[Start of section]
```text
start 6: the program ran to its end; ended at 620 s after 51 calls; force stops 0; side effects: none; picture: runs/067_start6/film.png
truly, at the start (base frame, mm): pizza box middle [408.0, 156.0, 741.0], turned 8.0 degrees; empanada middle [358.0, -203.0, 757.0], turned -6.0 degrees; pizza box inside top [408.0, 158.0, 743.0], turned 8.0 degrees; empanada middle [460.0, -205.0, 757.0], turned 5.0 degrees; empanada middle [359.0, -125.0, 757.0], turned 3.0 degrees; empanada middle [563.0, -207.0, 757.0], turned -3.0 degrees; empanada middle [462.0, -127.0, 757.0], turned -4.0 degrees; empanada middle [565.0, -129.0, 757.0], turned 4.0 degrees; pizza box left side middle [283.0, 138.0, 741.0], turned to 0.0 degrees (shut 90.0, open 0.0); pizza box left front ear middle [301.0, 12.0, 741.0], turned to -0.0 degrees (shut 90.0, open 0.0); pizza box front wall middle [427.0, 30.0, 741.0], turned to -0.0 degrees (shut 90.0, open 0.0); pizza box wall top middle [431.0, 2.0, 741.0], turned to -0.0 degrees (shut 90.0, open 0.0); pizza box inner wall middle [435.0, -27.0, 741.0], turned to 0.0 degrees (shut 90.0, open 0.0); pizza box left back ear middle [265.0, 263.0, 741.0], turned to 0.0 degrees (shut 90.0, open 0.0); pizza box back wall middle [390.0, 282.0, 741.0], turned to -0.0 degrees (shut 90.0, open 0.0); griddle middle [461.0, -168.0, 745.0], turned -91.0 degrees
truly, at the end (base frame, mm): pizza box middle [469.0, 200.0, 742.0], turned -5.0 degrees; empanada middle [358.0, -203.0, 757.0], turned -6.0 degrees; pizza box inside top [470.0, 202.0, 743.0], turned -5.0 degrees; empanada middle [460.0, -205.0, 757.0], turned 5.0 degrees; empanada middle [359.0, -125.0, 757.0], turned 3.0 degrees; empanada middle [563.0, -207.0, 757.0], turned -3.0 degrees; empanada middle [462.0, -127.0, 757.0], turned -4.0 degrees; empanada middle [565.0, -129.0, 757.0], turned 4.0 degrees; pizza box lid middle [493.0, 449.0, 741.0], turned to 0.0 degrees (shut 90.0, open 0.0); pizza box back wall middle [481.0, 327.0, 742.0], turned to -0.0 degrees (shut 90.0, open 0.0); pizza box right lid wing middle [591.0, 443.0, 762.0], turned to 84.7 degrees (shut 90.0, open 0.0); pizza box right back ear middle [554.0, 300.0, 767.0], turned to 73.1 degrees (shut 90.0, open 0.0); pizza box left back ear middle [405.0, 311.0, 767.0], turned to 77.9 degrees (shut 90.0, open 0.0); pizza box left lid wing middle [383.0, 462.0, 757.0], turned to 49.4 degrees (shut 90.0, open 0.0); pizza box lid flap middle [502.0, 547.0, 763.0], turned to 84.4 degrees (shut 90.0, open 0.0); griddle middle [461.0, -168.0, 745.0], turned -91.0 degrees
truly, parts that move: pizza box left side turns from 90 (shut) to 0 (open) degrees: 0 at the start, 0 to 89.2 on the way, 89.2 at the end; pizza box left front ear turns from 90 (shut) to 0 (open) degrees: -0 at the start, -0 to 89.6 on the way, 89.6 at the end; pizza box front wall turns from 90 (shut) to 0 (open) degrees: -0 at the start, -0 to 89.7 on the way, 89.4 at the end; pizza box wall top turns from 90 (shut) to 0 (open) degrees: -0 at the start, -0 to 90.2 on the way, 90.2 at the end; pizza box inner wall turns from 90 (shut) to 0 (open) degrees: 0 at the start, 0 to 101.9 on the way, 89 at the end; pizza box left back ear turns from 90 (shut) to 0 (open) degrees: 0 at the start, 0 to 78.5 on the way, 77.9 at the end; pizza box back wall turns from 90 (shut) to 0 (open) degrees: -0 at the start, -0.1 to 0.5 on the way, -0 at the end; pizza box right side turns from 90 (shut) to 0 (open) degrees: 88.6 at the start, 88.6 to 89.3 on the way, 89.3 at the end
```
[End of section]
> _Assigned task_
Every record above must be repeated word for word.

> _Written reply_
```text
start 6: the program ran to its end; ended at 620 s after 51 calls; force stops 0; side effects: none; picture: runs/067_start6/film.png
truly, at the start (base frame, mm): pizza box middle [408.0, 156.0, 741.0], turned 8.0 degrees; empanada middle [358.0, -203.0, 757.0], turned -6.0 degrees; pizza box inside top [408.0, 158.0, 743.0], turned 8.0 degrees; empanada middle [460.0, -205.0, 757.0], turned 5.0 degrees; empanada middle [359.0, -125.0, 757.0], turned 3.0 degrees; empanada middle [563.0, -207.0, 757.0], turned -3.0 degrees; empanada middle [462.0, -127.0, 757.0], turned -4.0 degrees; empanada middle [565.0, -129.0, 757.0], turned 4.0 degrees; pizza box left side middle [283.0, 138.0, 741.0], turned to 0.0 degrees (shut 90.0, open 0.0); pizza box left front ear middle [301.0, 12.0, 741.0], turned to -0.0 degrees (shut 90.0, open 0.0); pizza box front wall middle [427.0, 30.0, 741.0], turned to -0.0 degrees (shut 90.0, open 0.0); pizza box wall top middle [431.0, 2.0, 741.0], turned to -0.0 degrees (shut 90.0, open 0.0); pizza box inner wall middle [435.0, -27.0, 741.0], turned to 0.0 degrees (shut 90.0, open 0.0); pizza box left back ear middle [265.0, 263.0, 741.0], turned to 0.0 degrees (shut 90.0, open 0.0); pizza box back wall middle [390.0, 282.0, 741.0], turned to -0.0 degrees (shut 90.0, open 0.0); griddle middle [461.0, -168.0, 745.0], turned -91.0 degrees
truly, at the end (base frame, mm): pizza box middle [469.0, 200.0, 742.0], turned -5.0 degrees; empanada middle [358.0, -203.0, 757.0], turned -6.0 degrees; pizza box inside top [470.0, 202.0, 743.0], turned -5.0 degrees; empanada middle [460.0, -205.0, 757.0], turned 5.0 degrees; empanada middle [359.0, -125.0, 757.0], turned 3.0 degrees; empanada middle [563.0, -207.0, 757.0], turned -3.0 degrees; empanada middle [462.0, -127.0, 757.0], turned -4.0 degrees; empanada middle [565.0, -129.0, 757.0], turned 4.0 degrees; pizza box lid middle [493.0, 449.0, 741.0], turned to 0.0 degrees (shut 90.0, open 0.0); pizza box back wall middle [481.0, 327.0, 742.0], turned to -0.0 degrees (shut 90.0, open 0.0); pizza box right lid wing middle [591.0, 443.0, 762.0], turned to 84.7 degrees (shut 90.0, open 0.0); pizza box right back ear middle [554.0, 300.0, 767.0], turned to 73.1 degrees (shut 90.0, open 0.0); pizza box left back ear middle [405.0, 311.0, 767.0], turned to 77.9 degrees (shut 90.0, open 0.0); pizza box left lid wing middle [383.0, 462.0, 757.0], turned to 49.4 degrees (shut 90.0, open 0.0); pizza box lid flap middle [502.0, 547.0, 763.0], turned to 84.4 degrees (shut 90.0, open 0.0); griddle middle [461.0, -168.0, 745.0], turned -91.0 degrees
truly, parts that move: pizza box left side turns from 90 (shut) to 0 (open) degrees: 0 at the start, 0 to 89.2 on the way, 89.2 at the end; pizza box left front ear turns from 90 (shut) to 0 (open) degrees: -0 at the start, -0 to 89.6 on the way, 89.6 at the end; pizza box front wall turns from 90 (shut) to 0 (open) degrees: -0 at the start, -0 to 89.7 on the way, 89.4 at the end; pizza box wall top turns from 90 (shut) to 0 (open) degrees: -0 at the start, -0 to 90.2 on the way, 90.2 at the end; pizza box inner wall turns from 90 (shut) to 0 (open) degrees: 0 at the start, 0 to 101.9 on the way, 89 at the end; pizza box left back ear turns from 90 (shut) to 0 (open) degrees: 0 at the start, 0 to 78.5 on the way, 77.9 at the end; pizza box back wall turns from 90 (shut) to 0 (open) degrees: -0 at the start, -0.1 to 0.5 on the way, -0 at the end; pizza box right side turns from 90 (shut) to 0 (open) degrees: 88.6 at the start, 88.6 to 89.3 on the way, 89.3 at the end
```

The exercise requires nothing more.